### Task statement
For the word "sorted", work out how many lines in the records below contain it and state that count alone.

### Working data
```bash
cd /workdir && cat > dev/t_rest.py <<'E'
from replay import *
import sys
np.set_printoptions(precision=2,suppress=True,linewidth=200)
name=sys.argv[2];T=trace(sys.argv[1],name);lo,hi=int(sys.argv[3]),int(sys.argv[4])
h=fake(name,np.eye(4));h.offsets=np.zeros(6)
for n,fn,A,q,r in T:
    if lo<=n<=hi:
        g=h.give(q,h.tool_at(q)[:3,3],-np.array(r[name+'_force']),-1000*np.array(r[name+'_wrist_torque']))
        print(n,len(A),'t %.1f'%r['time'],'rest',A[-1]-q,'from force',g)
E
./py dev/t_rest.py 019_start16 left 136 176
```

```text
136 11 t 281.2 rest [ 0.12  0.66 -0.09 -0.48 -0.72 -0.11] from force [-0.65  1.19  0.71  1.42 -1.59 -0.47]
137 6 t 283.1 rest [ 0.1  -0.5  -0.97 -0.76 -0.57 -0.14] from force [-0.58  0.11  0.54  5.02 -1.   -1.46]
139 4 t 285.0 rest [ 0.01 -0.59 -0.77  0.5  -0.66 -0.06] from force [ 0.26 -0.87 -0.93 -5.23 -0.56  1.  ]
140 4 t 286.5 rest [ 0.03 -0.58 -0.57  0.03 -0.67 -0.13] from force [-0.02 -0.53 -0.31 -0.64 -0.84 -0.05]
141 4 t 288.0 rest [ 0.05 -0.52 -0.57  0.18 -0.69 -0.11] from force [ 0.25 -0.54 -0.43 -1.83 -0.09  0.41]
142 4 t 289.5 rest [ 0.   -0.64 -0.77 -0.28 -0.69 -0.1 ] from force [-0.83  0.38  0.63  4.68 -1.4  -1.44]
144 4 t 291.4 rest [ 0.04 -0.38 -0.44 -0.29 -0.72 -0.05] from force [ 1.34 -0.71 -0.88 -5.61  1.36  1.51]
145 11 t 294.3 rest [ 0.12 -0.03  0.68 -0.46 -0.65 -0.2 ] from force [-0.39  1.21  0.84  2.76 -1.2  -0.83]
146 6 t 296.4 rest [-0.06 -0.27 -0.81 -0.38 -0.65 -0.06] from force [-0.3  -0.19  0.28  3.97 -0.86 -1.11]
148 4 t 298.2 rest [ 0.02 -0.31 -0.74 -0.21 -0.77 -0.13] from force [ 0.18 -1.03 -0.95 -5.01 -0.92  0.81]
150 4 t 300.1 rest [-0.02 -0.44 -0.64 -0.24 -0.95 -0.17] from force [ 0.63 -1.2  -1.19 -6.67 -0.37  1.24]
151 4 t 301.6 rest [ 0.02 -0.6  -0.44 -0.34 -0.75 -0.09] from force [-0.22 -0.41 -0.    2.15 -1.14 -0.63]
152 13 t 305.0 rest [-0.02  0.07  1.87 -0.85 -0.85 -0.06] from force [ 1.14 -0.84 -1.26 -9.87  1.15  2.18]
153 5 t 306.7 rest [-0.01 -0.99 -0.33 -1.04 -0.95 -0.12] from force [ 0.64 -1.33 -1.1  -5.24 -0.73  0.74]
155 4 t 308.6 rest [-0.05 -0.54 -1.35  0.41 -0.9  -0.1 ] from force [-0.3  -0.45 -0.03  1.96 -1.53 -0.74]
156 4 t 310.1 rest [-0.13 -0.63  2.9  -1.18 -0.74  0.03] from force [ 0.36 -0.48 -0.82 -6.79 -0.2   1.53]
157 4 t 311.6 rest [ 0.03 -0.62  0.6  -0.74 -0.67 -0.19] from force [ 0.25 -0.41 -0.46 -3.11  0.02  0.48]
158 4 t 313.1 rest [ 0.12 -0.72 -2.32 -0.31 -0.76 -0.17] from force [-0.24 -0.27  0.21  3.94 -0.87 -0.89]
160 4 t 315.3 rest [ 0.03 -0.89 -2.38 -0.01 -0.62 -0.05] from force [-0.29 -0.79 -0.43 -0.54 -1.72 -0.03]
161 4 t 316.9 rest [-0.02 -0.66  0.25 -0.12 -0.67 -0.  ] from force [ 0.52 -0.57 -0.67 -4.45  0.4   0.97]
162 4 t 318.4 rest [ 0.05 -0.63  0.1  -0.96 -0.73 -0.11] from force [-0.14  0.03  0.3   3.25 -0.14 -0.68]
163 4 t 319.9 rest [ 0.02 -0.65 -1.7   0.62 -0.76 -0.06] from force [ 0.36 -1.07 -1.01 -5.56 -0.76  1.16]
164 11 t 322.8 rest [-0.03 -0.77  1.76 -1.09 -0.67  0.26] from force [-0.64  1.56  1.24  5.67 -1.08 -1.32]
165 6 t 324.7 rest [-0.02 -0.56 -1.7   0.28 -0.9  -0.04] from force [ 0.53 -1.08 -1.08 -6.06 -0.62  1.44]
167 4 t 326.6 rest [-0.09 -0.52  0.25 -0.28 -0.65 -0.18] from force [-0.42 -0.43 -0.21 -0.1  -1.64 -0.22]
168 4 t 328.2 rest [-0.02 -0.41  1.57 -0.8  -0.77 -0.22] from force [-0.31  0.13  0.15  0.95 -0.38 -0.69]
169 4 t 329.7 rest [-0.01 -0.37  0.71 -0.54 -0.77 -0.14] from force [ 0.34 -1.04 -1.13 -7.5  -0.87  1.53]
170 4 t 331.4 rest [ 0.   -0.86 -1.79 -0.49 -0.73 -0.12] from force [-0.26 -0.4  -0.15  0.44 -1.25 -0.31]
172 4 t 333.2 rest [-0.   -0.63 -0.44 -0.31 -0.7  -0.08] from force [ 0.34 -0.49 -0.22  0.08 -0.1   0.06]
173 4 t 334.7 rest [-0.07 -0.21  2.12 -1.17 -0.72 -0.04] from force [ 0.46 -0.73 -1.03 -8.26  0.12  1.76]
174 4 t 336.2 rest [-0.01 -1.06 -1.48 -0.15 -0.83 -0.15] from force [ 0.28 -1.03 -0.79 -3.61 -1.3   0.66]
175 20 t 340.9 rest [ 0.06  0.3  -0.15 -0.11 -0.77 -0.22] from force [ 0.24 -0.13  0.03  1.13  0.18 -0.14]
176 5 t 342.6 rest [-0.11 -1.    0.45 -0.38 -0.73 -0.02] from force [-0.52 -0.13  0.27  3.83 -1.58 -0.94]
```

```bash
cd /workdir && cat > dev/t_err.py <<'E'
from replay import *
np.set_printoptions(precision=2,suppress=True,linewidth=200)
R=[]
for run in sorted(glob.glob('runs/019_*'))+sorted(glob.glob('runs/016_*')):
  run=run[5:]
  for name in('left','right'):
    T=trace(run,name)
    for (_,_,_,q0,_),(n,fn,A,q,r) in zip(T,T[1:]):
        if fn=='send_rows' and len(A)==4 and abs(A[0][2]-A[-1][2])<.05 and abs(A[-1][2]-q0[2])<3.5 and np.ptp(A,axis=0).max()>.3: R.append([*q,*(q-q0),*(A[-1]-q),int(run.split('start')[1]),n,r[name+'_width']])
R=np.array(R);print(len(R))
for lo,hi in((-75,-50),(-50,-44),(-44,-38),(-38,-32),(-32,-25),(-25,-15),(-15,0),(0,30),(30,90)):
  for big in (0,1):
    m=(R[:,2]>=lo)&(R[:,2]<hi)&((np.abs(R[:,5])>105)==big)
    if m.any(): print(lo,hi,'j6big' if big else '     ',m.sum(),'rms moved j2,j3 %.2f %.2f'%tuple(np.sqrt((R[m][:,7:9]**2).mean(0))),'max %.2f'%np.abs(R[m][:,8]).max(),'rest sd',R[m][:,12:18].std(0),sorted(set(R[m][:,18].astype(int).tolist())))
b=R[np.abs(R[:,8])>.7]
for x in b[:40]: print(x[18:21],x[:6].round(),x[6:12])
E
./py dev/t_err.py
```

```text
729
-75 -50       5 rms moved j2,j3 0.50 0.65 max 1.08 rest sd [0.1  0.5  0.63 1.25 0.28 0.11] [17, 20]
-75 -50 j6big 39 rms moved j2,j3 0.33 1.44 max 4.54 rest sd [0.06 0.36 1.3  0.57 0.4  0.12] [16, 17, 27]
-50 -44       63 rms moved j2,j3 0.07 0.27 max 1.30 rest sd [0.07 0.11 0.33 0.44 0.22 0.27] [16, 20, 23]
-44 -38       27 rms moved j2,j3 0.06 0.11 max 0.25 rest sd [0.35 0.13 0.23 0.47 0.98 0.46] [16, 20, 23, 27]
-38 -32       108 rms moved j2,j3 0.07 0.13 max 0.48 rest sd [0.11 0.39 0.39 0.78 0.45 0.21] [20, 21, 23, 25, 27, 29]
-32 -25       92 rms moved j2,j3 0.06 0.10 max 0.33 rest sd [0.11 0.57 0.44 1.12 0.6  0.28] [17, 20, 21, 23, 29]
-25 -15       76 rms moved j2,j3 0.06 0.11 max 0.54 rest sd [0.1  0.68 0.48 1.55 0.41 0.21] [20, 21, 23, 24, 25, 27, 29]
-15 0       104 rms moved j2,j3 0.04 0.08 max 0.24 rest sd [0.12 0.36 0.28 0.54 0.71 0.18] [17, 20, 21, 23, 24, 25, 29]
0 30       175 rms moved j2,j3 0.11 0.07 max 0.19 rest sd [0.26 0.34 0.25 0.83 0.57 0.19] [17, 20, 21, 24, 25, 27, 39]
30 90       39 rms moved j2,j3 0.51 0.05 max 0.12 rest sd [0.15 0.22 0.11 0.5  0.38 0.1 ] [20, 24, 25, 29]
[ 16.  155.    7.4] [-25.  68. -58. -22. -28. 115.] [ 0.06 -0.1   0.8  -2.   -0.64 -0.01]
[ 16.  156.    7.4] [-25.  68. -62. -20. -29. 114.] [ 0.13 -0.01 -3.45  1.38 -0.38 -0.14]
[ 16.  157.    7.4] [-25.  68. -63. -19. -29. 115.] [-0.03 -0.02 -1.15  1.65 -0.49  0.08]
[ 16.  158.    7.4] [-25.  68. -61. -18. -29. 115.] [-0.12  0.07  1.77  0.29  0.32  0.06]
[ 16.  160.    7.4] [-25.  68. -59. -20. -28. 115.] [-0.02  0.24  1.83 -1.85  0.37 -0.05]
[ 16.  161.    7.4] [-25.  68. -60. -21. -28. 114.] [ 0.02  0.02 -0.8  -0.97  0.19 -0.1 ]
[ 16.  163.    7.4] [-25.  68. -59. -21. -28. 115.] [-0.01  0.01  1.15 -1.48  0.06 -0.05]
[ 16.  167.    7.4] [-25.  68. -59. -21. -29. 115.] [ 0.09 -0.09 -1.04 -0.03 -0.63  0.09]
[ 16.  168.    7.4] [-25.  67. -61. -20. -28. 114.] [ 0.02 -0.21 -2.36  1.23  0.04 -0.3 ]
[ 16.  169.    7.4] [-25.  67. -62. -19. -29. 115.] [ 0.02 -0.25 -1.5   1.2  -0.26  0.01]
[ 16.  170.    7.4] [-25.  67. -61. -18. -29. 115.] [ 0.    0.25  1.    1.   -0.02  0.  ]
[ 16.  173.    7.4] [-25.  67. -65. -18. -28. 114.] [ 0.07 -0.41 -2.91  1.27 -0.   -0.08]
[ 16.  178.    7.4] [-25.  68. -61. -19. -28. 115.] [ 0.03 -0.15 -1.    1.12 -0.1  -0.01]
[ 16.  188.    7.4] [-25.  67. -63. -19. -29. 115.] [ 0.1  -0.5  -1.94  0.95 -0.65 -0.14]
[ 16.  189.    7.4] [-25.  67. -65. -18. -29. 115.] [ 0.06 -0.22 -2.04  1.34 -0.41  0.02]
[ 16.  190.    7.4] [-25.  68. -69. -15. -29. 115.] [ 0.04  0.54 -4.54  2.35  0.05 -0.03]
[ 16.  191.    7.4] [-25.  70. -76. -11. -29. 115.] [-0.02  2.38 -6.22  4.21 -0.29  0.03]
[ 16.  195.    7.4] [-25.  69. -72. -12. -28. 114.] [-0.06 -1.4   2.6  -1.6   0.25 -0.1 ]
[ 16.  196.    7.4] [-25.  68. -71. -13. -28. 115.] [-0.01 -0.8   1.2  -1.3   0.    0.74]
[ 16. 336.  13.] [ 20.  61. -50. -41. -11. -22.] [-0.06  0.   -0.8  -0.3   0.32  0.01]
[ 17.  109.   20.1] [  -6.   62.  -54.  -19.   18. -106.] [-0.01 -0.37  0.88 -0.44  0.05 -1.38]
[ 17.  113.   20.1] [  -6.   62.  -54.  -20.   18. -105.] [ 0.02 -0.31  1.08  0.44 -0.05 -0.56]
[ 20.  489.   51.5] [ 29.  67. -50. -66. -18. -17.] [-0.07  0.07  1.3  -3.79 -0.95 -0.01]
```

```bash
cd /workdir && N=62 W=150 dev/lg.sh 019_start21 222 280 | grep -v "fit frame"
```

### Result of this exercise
2